What is a lodging endorsement?
A hosting endorsement is an agreement for one business to support the credit liability of another. Generally, this type of arrangement adds strength to the creditworthiness of the financially weaker of the two entities. For example, a parent company often provides hosting backups to a subsidiary. This allows the subsidiary to enjoy the credit rating of the parent company, in some cases, and often more favorable loan terms.
- An accommodation endorsement is an agreement whereby one business endorses the credit liability of another business.
- Accommodation endorsements are generally provided to add strength to the creditworthiness of the financially weaker entity, allowing you to enjoy the stronger credit rating of the entity.
- Small businesses generally benefit from hosting endorsements, primarily in their ability to receive financing, due to the strength of the endorser’s strong financial position.
- A hosting endorser is often the parent company of a subsidiary, but does not necessarily have to be directly related to the company it supports.
- Accommodation sponsors should always be aware of the financial amount they are endorsing as they may be on the hook for all financial responsibility.
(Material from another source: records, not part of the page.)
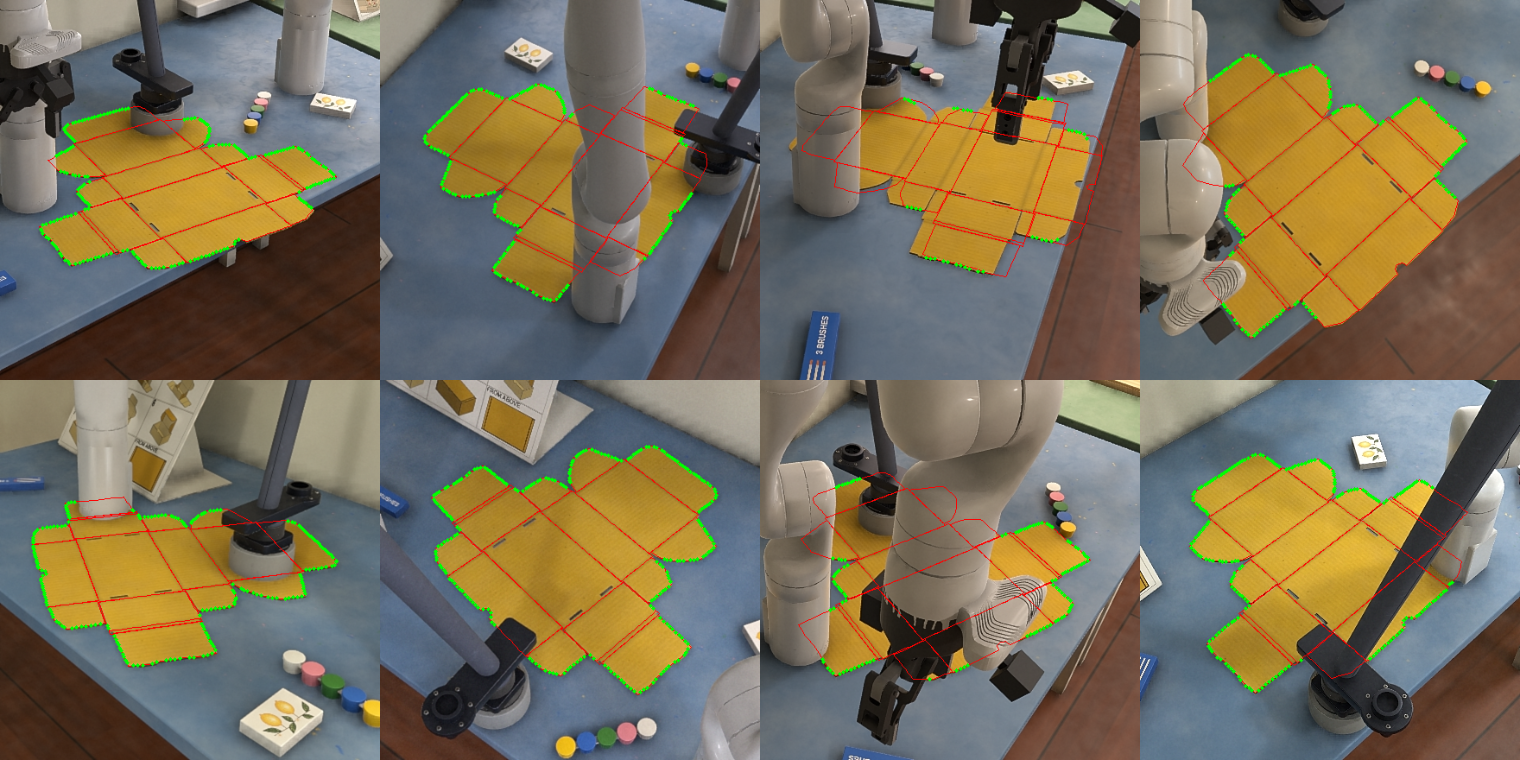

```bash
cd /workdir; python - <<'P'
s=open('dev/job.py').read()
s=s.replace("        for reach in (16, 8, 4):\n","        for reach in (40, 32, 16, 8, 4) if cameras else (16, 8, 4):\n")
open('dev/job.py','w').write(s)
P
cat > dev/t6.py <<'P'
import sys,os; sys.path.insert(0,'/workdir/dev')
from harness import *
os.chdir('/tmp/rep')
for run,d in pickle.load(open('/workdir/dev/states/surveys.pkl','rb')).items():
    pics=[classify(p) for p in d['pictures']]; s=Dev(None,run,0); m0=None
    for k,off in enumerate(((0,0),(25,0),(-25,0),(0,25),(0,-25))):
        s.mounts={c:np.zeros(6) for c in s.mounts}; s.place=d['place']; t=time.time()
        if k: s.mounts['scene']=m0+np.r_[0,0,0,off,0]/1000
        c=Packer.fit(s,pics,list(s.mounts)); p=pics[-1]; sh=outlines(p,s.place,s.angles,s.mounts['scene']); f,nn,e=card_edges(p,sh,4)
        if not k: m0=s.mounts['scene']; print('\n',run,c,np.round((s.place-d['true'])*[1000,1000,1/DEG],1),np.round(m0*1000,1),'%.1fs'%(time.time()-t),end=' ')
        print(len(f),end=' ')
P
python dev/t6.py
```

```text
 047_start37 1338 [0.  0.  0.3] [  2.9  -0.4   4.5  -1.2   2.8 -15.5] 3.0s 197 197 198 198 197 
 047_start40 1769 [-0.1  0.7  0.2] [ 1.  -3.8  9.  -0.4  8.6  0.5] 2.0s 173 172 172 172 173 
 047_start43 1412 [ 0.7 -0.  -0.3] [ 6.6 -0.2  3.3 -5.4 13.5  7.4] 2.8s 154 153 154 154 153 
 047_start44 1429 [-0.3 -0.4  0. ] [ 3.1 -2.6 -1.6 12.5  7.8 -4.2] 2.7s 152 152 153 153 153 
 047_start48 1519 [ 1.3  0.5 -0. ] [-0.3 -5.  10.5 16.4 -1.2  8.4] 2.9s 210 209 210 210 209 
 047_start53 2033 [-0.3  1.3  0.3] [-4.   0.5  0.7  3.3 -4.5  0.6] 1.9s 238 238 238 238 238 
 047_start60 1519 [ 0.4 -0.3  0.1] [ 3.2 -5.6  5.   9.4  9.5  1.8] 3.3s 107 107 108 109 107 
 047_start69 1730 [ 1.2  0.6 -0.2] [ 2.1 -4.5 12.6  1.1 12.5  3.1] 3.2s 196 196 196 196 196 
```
Understanding a Hosting Approval
A hosting endorsement is the corporate equivalent of a joint signature loan agreement. Let’s say a 19-year-old college student with only a part-time job and no credit history needs a used car to use during a summer internship. This student’s parent may be required to co-sign the auto loan, indicating that they are responsible for the debt if the student defaults.
Similarly, an accommodation endorsement occurs when a subsidiary company requests a loan, but it is not entirely foolproof that this entity can pay, because its balance sheet is below average. In this case, the parent company issues an accommodation document. This provides a promise to the bank that the parent company, with many more assets, will pick up the loan if the original borrower defaults.
Hosting endorsements are exceptionally useful for small businesses. However, for large parent companies, hosting promotions don’t always work. The bank, or the note holder, if the loan is resold, can go after the parent company if they are not paid. This is significant if the smaller entity borrowed substantially.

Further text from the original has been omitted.